Frederico Bussinger
“Na natureza nada se cria, nada se perde,
tudo se transforma”
[Antoine-Laurent de Lavoisier]
“Estima-se haver 3,8 Mt, só de aço, nas 5.319 embarcações que, no Brasil, são potencialmente recicláveis (descomissionáveis, no jargão do setor). Ou seja, nos 36% da frota que estão em operação há mais de 20 anos”. Como referência, esse potencial é superior à média mensal de produção de aço do setor siderúrgico nacional no primeiro semestre deste 2021 que, incidentalmente, foi de recorde histórico.
“Elas se concentram em dois polos: o amazônico, associado ao transporte fluvial, e outro a petróleo e gás no Rio de Janeiro. Não existe plano de descarte para elas, o que gera problemas ambientais e sociais, mas também oportunidades de negócios”.
Essas são algumas das revelações de “Análise da inserção do Brasil no mercado de reciclagem de embarcações: estudo de caso para a Amazônia”, dissertação que Caio Moraes Benjamin apresentou na Engenharia Naval da Universidade Federal do Pará; também publicada como artigo no prestigioso “Journal of Environmental Management“.
O trabalho deve ser saudado pela candente temática (pouco tratada fora do ambiente de iniciados) e pela riqueza de informações. Mas, também, por se debruçar sobre questões concretas e atuais, da economia e da sociedade, com olhar especial para a respectiva região; algo nem sempre observado em trabalhos acadêmicos.

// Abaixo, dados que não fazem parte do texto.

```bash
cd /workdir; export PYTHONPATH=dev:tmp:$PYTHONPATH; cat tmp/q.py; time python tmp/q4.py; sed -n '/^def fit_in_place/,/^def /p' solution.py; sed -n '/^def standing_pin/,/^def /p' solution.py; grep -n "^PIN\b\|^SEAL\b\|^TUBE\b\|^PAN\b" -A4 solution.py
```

Além de embarcações, descomissionamentos de plataformas e outros equipamentos do setor de petróleo e gás brasileiro são estimados em R$ 28 bilhões até 2025; segundo o Diretor Geral da ANP quando do recente webinar de lançamento do “Caderno Descomissionamento Offshore no Brasil”: US$ 85 bilhões nessa década, em todo mundo. Para implementação, a Petrobrás elabora detalhados planos específicos; como para a FPSO P-32.
Na última década, Índia (Alang – tido como o “maior cemitério de navios do mundo”… e ainda com planos de expansão!) e Bangladesh (Chittagong) eram responsáveis por cerca metade dos 700 navios anualmente reciclados no mundo (72% dos brasileiros). China, Turquia e Paquistão outros 40%: pouco mais de 10% nos demais países. Mão de obra barata e parcos cuidados ambientais explicavam essa concentração.
A abordagem do tema começou a ser alterada no início deste século com a aprovação de algumas normas a ele atinentes como, p.ex, a “Hong Kong Convention” – HKC, em 2009, coordenada pela IMO. Esta visa à “reciclagem segura e ecologicamente correta de navios”, e é detalhada em seis documentos de diretrizes para subsidiar os países na sua implementação; objetivo também da “Ship Recycling Transparency Initiative” – SRTI: esta uma plataforma aberta e independente, lançada em 2018 “com a missão de melhorar a transparência em toda a cadeia de valor do transporte marítimo”; à qual já aderiram 12 dos principais armadores do mundo, operadores de uma frota de cerca de 3.500 navios.
Em 2018, também, a União Europeia aprovou o “Regulamento de Reciclagem de Navios” – SRR, estabelecendo que embarcações de bandeira europeia devam ser desmontadas em estaleiros credenciados: atualmente há 42 com essa certificação.
A adoção dessas convenções, normas e práticas, principalmente por países centrais e líderes do mercado mundial de navegação, tende a reduzir as disparidades competitivas entre os diversos mercados e, assim, abrir novas oportunidades de negócios; como indica a dissertação.
Para o Brasil em particular; i) seja pela grande demanda por reciclagem de embarcações no futuro próximo (com enorme potencial de localmente gerar emprego e renda, além de reduzir remessa de divisas ao exterior); ii) seja pela existência de estaleiros, construídos na perspectiva das expressivas encomendas do Pré-Sal (falou-se em US$ 17 bi/ano de faturamento!), mas que hoje estão inativos ou subutilizados ante cancelamentos das encomendas.
Nesse sentido, o recente PL nº 1.584/21, de abril passado, em tramitação na Câmara dos Deputados, pode nuclear um amplo debate sobre o tema como base para uma nova e promissora política para o setor. Inclusive contribuindo para balizar tanto os planos logísticos nacionais como as próximas revisões dos Planos Mestres de diversos complexos portuários.